Une dignité de papier
Ce n’est pas tout, une fois le papier obtenu, il faut le transformer en un papier important ! Le même papier, acquis de haute lutte, doit encore passer par les nombreuses légalisations et authentifications. Mais le comble ! C’est lorsque vous finissez ces démarches après 4 ou 5 mois de rangs interminables, d’attitudes irrévérencieuses subies, d’omissions ou d’erreurs à faire corriger… et que l’on vous dit béatement « Non, madame, nous ne prenons que les certificats de moins de 3 moins ! » ou « Non monsieur, ce papier n’est plus exigé depuis cette semaine, il y a un nouveau…». Donc retour à la case départ !
Le cirque/cycle des papiers
Un européen sexagénaire s’est vu demandé pour des formalités dans un pays africain « Nom du père et de la mère ? », il était ahurit ! Réponse « Ils sont morts depuis !...». Rien n’y fit, il a dû donner les noms et prénoms et jusqu’aux dates de naissance qu’il ignorait ! Je me demande bien comment on faisait avant la colonisation ? Mais c’est un autre débat. Et puis, entre nous, demander la photocopie de la pièce d’un ascendant à un monsieur de 60 ans… soyons sérieux ! C’est tellement courant, ces formalités, qu’on en oublie l’anormalité.
Rationaliser le cirque/cycle
Il n’est point besoin d’un « expert international » payé à coup de millions pour nous le dire, il faut :
- Réduire la quantité de papiers exigés pour les besoins administratifs (ces tours et détours abscons !).

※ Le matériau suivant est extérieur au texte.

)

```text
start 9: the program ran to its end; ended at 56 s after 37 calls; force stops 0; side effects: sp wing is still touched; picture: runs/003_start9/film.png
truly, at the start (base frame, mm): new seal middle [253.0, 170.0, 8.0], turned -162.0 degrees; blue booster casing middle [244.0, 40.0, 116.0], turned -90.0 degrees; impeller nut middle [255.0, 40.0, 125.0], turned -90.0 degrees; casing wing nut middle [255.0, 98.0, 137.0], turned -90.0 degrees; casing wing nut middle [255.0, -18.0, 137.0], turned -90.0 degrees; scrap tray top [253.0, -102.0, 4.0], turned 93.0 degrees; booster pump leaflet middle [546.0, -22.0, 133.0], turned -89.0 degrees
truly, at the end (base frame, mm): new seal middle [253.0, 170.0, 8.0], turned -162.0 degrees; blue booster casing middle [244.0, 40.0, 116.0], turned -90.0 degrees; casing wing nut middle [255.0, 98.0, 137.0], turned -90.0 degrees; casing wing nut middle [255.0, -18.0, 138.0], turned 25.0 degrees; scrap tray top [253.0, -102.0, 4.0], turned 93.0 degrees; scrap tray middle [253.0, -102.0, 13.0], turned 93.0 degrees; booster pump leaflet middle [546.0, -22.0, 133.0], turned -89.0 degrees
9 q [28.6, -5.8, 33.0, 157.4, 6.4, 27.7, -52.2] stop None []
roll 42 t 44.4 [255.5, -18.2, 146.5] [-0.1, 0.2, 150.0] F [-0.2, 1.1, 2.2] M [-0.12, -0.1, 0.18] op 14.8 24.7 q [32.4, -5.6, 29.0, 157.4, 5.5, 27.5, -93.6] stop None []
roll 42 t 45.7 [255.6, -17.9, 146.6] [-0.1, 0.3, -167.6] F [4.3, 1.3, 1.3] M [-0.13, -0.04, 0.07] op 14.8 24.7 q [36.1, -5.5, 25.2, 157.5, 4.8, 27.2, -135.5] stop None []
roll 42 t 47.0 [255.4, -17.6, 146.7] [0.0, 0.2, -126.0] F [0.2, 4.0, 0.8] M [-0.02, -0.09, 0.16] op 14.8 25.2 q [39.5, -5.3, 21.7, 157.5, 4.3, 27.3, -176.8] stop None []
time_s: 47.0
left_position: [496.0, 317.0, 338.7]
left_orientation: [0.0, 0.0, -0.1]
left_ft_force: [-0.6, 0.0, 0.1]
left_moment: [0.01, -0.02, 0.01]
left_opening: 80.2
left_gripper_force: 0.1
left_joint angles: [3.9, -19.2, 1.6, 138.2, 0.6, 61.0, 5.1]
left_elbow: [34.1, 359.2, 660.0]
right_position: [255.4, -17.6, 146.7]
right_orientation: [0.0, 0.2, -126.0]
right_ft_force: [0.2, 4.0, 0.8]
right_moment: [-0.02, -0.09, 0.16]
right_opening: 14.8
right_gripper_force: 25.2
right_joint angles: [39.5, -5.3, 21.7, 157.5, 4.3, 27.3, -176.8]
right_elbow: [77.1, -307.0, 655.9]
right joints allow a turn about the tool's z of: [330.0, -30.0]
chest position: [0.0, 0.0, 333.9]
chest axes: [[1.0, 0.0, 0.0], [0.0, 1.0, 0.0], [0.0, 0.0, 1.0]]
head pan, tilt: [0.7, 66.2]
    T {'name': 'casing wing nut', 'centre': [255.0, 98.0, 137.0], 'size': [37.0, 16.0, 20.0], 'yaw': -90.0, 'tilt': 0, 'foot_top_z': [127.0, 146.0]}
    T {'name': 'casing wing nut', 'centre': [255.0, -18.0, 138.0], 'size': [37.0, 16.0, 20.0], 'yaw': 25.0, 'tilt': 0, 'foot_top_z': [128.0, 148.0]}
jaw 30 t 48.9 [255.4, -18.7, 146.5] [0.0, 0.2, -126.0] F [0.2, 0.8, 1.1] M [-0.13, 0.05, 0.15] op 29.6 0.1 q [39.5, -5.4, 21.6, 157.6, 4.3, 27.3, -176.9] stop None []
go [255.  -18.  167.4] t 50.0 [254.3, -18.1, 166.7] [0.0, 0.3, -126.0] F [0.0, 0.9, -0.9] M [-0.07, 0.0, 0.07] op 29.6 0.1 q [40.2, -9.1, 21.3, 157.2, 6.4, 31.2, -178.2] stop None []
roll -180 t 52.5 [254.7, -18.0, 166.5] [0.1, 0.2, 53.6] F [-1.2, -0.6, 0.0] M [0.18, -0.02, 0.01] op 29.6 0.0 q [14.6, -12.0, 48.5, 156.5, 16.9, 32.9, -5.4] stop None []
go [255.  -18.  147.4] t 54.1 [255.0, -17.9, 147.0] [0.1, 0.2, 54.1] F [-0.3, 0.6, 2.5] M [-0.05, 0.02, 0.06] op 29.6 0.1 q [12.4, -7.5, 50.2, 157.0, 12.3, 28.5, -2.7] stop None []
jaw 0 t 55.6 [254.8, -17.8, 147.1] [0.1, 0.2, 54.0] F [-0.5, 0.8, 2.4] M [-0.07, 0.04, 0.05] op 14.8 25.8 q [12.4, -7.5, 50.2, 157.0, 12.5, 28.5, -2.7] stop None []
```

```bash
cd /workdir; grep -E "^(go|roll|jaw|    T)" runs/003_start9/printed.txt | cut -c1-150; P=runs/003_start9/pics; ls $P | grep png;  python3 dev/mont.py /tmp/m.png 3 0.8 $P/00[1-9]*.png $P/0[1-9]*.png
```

- Prolonger la validité des papiers pour deux, cinq voire dix ans ! Quitte à fixer un prix qui aide les administrations à survivre dans ce laps de temps ; mais il est absurde de faire refaire des papiers tous les trimestres à des citoyens, juste pour leur soutirer le droit de timbre.
- Établir des guichets communs pour les formalités liées (sinon, Il faut payer au trésor, ensuite, allez à la justice, après à la sous-préfecture ou à la direction départementale de…ça suffit !)
- Recourir à l’archivage électronique. Comment demander à une personne qui vient de perdre ses papiers après deux semaines (les braqueurs n’étant pas tous indulgents) de refaire le parcours du combattant ? Les papiers sont faits pour les hommes…non l’inverse.
- Fixer clairement les délais d’obtention des papiers, etc.
Culture ou culte des papiers
Lettres manuscrites pour les concours administratifs, lettres de motivation manuscrites… (Elles ont peut-être un intérêt, mais n’exagérons-pas !). Ces tonnes de mémoires sur des sujets curieux, à la pertinence douteuse. Ces milliers de rapports, courriers, procès-verbaux… Où sont-ils archivés ? Allons-nous continuer éternellement le culte des papiers ? « On a toujours fait comme ça ! Monsieur, suivez la procédure ! ». Curieusement, ce sont les Cent-papiers africains qui deviennent des Sans-papiers en Europe. La dictature des Papiers n’est pas une dictature de papier ; elle est bien réelle. Ave Papyre ! Morituri te Salutant !
Désiré N’Dri, analyste pour Audace Institut Afrique.